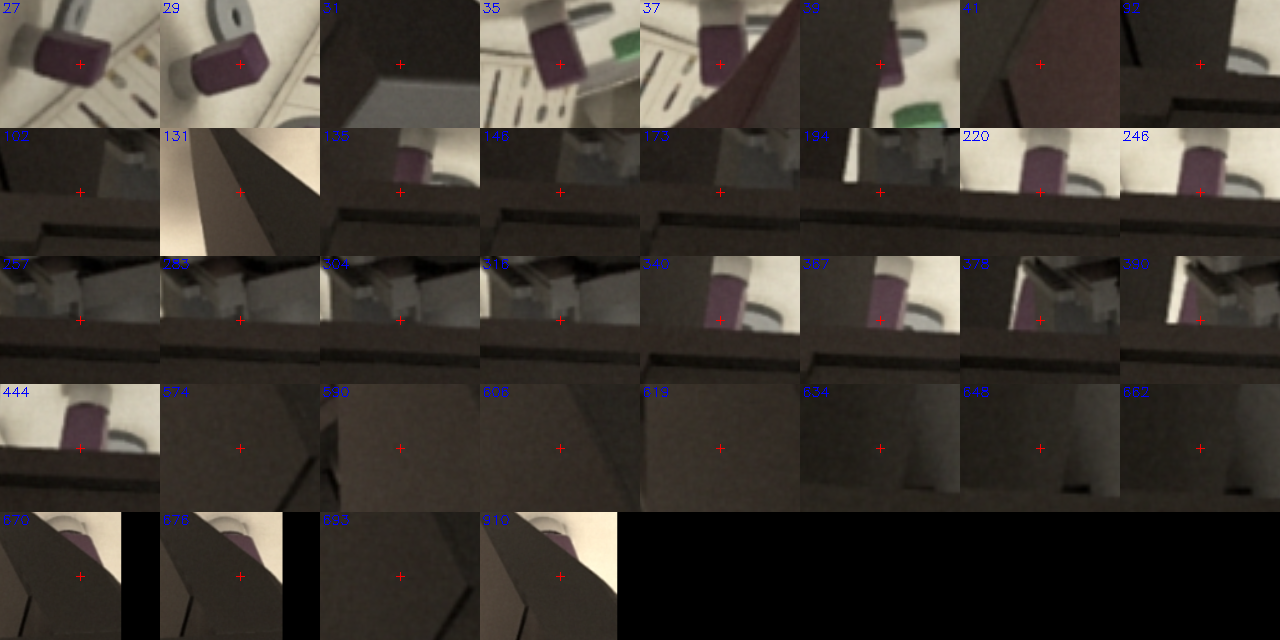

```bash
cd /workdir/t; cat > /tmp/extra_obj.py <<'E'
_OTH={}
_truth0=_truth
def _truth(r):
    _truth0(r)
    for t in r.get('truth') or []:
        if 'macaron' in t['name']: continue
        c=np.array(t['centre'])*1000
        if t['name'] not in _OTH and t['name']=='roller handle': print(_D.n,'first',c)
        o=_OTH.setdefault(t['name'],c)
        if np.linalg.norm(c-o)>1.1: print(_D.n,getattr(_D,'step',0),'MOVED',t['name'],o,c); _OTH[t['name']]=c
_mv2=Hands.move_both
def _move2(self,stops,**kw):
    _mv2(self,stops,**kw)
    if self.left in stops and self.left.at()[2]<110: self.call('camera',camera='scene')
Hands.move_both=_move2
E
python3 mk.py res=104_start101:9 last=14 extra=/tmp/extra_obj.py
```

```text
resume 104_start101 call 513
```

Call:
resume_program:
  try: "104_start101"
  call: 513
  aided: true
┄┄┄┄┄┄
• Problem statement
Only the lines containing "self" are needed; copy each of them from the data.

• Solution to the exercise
def _move2(self,stops,**kw):
    _mv2(self,stops,**kw)
    if self.left in stops and self.left.at()[2]<110: self.call('camera',camera='scene')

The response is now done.